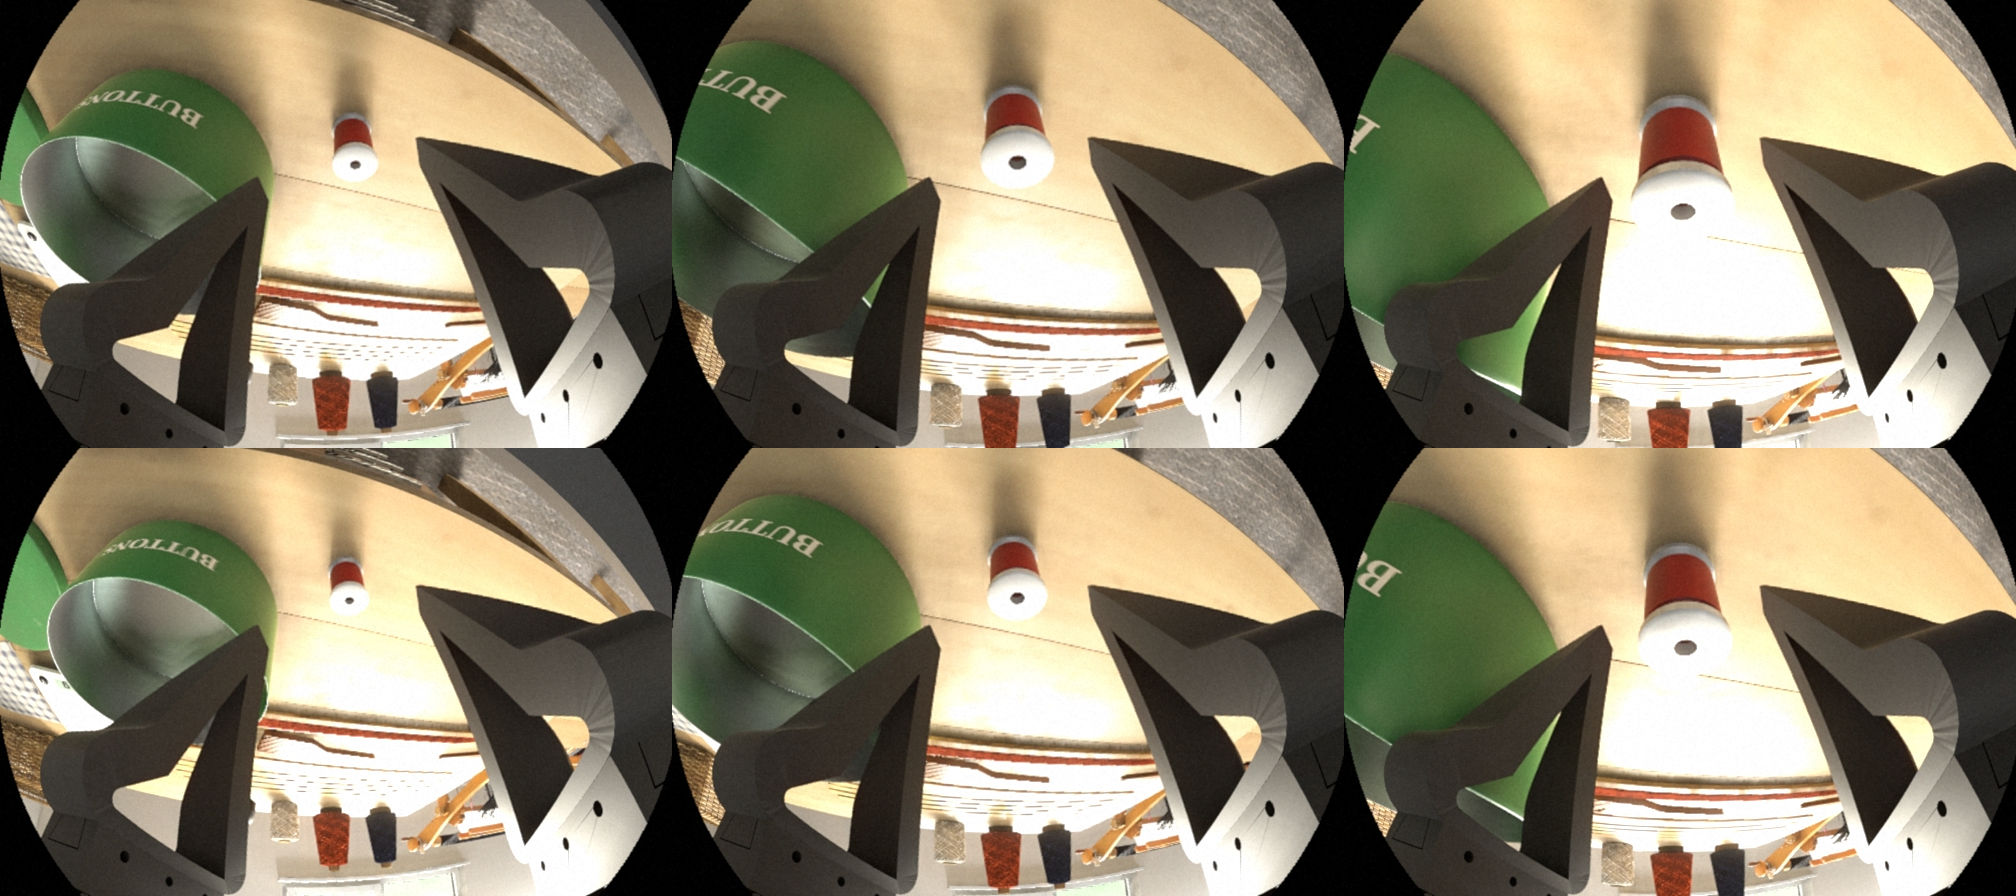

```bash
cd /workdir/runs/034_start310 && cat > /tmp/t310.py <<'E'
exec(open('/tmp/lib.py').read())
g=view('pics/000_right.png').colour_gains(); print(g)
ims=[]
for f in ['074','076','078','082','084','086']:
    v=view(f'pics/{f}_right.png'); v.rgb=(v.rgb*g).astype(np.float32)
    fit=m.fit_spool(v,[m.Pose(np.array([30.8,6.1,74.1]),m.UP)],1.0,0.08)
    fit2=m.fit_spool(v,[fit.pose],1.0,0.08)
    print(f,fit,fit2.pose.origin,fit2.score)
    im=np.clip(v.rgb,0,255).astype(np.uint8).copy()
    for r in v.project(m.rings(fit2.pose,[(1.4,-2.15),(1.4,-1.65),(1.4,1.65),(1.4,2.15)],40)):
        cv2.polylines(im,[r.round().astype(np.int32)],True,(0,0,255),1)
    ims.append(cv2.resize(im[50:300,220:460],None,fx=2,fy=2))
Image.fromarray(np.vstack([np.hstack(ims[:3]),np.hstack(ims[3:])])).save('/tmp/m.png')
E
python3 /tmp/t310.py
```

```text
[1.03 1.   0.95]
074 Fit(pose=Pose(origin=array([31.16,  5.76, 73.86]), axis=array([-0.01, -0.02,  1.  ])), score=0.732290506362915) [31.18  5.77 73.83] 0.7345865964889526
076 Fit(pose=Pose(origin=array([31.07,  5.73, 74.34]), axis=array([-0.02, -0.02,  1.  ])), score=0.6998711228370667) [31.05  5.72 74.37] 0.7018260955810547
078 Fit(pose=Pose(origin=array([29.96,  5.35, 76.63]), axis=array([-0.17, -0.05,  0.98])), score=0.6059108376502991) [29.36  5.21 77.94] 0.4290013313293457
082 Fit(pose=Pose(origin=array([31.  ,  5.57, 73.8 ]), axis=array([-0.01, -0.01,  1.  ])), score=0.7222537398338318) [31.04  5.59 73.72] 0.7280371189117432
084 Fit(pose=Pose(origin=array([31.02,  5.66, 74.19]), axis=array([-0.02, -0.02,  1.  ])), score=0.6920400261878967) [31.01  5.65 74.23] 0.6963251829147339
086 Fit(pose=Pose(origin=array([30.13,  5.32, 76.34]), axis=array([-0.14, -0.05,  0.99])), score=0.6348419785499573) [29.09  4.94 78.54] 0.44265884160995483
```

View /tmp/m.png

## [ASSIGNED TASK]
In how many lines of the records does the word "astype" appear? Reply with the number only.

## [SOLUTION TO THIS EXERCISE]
3